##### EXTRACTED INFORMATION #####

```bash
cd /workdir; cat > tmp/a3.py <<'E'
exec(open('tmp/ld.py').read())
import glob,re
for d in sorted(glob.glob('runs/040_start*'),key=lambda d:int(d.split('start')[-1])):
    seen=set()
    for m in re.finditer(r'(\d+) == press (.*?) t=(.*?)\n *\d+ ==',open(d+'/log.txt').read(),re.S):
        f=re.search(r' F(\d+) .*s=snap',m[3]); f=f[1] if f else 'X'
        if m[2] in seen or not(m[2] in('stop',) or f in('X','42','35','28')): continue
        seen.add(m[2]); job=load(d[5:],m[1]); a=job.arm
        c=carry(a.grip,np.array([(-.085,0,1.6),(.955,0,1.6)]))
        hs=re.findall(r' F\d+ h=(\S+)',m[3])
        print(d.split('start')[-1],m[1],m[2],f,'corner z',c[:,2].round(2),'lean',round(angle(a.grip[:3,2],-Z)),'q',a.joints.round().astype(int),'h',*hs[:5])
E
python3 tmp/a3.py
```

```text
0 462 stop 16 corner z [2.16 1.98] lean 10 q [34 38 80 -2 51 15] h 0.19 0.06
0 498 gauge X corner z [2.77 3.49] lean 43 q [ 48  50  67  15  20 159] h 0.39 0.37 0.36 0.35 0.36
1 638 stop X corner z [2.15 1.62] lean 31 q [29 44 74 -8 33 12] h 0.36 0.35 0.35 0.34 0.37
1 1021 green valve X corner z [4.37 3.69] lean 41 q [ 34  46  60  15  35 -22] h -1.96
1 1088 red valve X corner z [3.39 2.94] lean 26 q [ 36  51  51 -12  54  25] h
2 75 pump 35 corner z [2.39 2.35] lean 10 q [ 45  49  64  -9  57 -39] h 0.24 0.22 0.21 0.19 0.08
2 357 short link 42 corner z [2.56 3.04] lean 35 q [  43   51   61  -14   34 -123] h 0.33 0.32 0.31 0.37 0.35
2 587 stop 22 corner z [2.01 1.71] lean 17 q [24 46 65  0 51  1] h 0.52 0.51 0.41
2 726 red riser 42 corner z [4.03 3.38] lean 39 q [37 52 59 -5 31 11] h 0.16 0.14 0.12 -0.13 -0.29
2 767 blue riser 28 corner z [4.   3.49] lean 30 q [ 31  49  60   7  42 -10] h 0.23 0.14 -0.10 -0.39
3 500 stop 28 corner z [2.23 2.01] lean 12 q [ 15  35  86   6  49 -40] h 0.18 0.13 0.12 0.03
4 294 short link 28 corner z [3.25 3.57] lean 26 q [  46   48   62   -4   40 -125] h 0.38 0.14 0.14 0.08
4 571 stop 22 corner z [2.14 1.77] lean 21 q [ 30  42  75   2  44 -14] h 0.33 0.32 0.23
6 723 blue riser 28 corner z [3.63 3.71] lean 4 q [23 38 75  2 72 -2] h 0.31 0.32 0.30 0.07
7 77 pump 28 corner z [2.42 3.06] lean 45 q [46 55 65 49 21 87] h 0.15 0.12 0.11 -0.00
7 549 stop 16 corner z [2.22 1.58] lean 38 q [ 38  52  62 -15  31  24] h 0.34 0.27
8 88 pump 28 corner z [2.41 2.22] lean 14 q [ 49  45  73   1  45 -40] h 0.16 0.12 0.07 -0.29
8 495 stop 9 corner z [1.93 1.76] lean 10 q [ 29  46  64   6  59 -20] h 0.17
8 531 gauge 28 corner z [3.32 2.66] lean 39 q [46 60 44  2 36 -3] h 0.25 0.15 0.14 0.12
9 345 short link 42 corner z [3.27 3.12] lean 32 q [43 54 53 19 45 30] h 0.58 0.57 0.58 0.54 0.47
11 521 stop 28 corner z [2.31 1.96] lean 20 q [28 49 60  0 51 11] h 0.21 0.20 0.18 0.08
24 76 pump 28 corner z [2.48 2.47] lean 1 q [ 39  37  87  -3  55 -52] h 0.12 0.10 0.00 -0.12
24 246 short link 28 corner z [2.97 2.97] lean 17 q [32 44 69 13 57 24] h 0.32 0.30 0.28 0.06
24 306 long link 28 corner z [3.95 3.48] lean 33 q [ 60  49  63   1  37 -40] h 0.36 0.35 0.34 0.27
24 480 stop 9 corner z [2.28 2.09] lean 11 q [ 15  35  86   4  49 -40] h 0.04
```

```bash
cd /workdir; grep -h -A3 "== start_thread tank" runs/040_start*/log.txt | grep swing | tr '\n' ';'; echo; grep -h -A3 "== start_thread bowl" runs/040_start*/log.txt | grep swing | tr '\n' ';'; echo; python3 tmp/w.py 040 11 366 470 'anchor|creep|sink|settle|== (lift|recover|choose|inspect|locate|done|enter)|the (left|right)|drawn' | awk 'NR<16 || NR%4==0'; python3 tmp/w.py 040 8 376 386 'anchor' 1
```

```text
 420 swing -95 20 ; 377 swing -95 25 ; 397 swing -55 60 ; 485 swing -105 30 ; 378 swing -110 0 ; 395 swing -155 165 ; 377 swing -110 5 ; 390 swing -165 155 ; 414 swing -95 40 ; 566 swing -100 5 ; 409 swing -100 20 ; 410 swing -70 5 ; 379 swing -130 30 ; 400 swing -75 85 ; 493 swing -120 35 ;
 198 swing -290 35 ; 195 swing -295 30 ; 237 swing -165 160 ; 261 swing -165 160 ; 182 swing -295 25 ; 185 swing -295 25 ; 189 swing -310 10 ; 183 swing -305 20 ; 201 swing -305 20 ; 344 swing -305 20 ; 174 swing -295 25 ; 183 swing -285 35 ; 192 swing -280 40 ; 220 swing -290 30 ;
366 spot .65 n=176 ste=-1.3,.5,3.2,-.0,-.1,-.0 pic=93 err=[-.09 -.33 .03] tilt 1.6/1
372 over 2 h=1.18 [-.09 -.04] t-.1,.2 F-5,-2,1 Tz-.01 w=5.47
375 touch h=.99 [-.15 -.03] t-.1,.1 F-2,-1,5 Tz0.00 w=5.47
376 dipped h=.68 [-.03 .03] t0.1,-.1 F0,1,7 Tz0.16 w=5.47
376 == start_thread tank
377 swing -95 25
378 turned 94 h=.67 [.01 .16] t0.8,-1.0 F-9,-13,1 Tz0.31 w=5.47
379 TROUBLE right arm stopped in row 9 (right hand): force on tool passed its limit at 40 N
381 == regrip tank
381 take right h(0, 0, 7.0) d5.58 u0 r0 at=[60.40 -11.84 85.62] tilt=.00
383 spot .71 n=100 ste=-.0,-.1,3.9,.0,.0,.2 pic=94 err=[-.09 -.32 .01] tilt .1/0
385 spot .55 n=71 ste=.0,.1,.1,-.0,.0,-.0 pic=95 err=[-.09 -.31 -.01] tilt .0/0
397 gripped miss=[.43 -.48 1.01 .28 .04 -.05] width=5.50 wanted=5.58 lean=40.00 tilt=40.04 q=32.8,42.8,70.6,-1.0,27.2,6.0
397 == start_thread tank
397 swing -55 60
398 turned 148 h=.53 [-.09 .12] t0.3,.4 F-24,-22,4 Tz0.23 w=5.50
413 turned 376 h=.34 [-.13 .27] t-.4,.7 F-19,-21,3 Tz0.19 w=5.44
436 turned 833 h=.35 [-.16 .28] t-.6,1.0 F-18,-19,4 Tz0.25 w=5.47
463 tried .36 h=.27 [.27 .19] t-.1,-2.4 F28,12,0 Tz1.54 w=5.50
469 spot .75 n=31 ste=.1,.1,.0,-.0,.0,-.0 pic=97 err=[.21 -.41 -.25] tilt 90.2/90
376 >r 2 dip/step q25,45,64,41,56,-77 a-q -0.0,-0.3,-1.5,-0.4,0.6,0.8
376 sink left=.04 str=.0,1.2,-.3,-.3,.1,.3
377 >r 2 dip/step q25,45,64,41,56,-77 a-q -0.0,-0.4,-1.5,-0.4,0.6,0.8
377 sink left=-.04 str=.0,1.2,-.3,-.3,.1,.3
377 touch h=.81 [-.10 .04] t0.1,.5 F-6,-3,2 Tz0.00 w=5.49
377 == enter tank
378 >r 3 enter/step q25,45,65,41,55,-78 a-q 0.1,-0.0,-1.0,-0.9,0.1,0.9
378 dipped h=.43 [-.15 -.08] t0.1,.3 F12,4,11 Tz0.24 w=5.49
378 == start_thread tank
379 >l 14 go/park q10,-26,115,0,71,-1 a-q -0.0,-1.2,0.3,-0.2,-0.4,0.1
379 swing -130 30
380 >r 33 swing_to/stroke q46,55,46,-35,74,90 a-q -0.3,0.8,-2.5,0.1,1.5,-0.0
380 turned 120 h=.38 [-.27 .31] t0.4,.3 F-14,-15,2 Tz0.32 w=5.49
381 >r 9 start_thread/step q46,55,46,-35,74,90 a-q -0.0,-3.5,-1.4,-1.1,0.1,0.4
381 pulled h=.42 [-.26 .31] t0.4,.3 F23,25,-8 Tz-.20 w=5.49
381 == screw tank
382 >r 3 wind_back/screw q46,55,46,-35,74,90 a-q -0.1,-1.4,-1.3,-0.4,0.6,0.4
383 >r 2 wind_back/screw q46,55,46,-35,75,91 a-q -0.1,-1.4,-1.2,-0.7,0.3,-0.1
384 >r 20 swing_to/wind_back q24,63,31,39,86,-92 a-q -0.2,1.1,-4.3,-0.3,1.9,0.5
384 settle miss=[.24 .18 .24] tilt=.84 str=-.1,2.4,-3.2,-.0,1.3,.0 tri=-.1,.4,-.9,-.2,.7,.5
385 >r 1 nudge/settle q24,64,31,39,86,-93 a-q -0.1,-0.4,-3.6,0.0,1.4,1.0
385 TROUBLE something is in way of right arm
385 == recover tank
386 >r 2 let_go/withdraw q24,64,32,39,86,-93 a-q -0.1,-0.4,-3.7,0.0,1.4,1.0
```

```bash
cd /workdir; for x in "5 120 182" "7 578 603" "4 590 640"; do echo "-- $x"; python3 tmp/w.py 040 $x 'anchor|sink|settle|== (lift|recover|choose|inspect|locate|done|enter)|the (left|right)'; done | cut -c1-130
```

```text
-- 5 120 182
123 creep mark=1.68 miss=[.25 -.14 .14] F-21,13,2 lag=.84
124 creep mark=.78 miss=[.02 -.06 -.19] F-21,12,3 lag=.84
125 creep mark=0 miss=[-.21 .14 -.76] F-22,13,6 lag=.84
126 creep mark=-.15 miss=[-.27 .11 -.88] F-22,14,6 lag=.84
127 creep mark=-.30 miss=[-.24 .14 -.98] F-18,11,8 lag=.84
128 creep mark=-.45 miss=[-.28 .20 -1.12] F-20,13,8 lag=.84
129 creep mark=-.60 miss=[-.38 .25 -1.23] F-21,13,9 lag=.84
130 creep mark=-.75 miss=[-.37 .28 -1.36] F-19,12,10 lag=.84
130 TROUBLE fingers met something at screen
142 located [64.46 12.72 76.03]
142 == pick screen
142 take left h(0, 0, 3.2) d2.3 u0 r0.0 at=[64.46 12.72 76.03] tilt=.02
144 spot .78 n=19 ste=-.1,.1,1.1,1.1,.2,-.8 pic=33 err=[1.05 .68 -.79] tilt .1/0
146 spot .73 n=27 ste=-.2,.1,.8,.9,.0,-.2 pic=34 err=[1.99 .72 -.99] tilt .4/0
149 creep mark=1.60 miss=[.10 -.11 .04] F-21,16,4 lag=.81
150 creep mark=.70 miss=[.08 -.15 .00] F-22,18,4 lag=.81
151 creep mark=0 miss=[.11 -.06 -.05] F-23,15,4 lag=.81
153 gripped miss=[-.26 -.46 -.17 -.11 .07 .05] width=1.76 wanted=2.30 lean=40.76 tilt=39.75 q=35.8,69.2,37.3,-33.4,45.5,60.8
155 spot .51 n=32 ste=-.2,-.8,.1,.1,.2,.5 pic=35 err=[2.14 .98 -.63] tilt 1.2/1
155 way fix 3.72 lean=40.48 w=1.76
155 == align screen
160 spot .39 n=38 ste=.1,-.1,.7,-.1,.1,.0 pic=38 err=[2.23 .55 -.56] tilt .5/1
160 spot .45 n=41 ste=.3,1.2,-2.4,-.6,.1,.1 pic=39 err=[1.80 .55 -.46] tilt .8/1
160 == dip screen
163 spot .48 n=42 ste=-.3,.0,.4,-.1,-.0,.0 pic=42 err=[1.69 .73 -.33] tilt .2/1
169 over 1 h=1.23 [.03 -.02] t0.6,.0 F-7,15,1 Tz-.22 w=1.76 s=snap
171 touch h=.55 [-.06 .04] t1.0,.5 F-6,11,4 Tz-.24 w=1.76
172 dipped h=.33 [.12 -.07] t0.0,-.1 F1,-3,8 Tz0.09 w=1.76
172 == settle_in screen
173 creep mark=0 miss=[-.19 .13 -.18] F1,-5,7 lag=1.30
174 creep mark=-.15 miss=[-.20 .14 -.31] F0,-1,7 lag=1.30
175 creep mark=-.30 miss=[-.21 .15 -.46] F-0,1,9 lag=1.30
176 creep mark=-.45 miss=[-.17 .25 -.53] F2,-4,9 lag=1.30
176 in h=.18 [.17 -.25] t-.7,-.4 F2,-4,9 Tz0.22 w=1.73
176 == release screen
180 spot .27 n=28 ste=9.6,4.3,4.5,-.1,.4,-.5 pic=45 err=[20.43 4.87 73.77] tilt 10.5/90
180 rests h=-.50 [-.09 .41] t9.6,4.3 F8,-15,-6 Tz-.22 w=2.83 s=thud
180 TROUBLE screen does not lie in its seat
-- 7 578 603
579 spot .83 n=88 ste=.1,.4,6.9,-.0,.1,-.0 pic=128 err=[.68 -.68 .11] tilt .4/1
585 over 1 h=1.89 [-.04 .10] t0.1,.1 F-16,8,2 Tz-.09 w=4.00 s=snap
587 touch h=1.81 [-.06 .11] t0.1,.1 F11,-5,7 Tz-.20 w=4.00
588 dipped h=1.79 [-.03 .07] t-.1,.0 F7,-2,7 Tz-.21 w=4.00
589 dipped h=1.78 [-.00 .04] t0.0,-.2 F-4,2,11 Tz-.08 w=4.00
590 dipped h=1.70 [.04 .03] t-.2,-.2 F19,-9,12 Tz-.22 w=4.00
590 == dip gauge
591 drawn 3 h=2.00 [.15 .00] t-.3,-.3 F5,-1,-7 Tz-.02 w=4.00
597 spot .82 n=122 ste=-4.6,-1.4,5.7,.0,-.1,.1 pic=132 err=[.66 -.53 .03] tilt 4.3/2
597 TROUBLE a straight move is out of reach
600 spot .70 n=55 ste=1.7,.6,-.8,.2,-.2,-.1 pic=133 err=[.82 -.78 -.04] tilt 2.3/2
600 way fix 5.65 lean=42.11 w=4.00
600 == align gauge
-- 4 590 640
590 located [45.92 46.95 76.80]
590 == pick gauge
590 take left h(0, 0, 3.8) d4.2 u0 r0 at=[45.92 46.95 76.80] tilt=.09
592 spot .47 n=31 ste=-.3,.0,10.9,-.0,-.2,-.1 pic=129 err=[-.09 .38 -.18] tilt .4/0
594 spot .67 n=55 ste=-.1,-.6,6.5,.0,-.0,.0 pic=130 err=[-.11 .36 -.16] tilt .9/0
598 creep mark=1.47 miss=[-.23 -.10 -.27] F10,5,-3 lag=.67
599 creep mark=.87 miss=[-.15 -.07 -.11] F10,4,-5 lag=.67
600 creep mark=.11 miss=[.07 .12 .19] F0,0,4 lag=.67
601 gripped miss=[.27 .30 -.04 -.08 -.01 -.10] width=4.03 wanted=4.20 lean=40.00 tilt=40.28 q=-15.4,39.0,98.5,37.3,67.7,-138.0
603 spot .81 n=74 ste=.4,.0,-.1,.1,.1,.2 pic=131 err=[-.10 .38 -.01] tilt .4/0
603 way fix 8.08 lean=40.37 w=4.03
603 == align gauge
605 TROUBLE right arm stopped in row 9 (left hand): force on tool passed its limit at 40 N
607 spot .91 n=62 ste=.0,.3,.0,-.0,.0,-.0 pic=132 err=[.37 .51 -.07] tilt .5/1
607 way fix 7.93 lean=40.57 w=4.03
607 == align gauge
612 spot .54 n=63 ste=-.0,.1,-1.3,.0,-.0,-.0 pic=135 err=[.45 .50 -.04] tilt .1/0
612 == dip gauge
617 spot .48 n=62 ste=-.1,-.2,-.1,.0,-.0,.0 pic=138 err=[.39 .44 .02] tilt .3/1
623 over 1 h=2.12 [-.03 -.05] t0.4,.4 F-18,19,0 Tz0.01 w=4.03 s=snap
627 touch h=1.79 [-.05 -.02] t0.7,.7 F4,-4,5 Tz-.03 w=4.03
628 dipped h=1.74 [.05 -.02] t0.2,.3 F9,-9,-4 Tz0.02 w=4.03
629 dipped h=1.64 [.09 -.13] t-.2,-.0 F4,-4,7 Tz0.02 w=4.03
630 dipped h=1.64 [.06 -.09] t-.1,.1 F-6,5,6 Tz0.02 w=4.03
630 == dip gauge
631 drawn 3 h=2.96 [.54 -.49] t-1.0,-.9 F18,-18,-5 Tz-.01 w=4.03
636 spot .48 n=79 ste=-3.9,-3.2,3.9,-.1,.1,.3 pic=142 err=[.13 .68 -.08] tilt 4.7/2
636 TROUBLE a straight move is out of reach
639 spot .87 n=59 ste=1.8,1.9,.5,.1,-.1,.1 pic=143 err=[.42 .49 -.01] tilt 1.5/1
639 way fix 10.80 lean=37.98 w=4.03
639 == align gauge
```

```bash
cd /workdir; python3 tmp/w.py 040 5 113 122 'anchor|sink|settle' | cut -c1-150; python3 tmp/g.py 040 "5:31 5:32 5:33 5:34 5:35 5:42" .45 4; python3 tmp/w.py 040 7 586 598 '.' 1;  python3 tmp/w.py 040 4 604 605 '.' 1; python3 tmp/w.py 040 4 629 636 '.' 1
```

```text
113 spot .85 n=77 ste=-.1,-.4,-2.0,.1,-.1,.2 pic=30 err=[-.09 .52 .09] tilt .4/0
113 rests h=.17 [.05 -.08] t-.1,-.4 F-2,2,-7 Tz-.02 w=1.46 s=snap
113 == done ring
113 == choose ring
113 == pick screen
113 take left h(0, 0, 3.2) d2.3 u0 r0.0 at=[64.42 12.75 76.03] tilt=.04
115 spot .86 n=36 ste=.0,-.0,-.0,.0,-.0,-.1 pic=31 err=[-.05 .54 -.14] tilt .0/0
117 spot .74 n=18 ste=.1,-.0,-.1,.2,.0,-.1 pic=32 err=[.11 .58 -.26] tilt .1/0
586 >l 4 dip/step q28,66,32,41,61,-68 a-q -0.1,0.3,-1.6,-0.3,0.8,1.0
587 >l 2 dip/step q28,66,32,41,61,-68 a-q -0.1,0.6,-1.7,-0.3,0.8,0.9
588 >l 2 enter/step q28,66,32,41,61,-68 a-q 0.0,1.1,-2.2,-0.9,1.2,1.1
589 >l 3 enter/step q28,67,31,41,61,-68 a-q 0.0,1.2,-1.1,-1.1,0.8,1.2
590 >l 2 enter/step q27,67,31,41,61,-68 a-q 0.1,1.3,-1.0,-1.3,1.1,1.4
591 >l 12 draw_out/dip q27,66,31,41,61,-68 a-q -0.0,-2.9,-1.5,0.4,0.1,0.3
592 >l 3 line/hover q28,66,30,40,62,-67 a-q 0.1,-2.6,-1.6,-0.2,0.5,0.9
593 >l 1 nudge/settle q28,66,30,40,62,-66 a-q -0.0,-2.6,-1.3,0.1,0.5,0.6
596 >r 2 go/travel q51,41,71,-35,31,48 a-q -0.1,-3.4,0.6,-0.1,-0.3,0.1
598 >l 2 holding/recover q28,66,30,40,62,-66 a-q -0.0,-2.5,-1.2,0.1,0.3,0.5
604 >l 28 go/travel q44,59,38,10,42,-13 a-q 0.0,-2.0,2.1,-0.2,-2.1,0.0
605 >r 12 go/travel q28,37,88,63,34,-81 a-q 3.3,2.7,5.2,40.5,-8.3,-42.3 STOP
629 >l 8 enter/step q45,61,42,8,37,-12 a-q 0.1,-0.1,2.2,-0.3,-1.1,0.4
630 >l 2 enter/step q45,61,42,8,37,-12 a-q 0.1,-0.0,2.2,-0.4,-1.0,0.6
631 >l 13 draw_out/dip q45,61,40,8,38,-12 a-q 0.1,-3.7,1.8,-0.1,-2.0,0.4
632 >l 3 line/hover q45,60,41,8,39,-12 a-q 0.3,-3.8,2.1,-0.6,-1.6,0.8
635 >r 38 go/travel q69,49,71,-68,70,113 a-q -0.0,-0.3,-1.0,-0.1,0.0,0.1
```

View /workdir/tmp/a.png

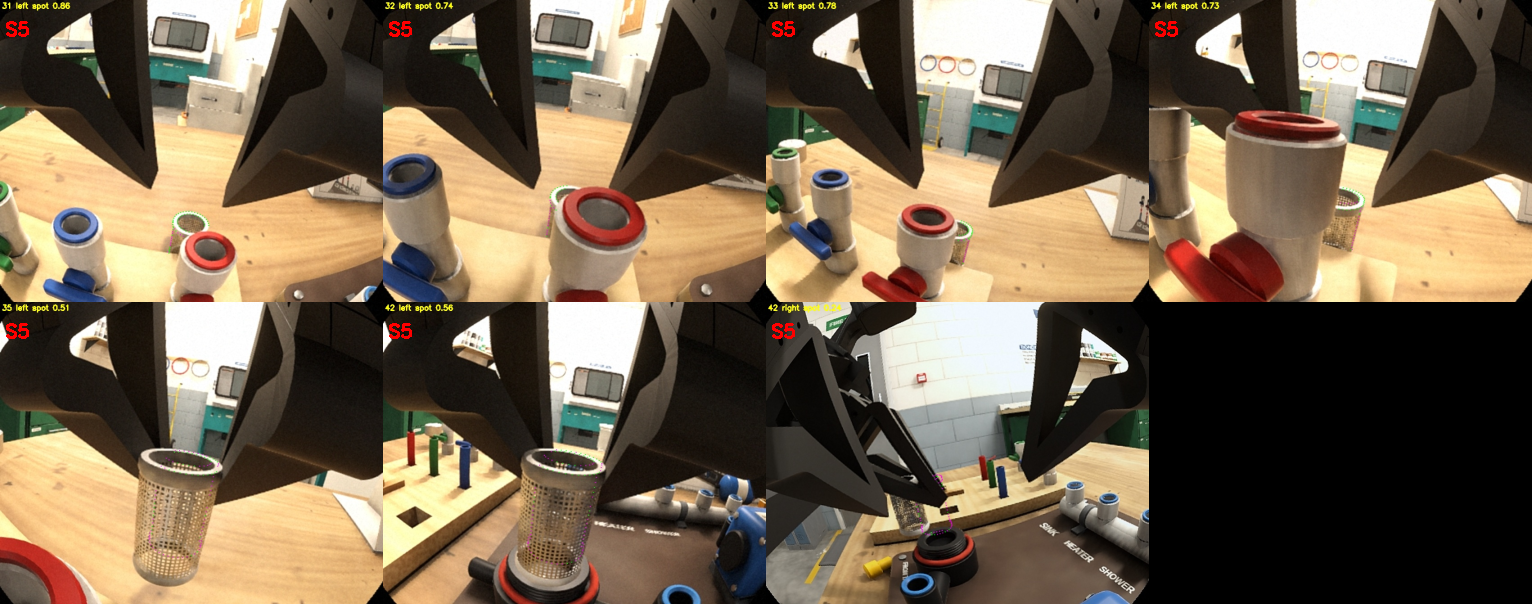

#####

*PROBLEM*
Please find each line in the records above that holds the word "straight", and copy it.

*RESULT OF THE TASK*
597 TROUBLE a straight move is out of reach
636 TROUBLE a straight move is out of reach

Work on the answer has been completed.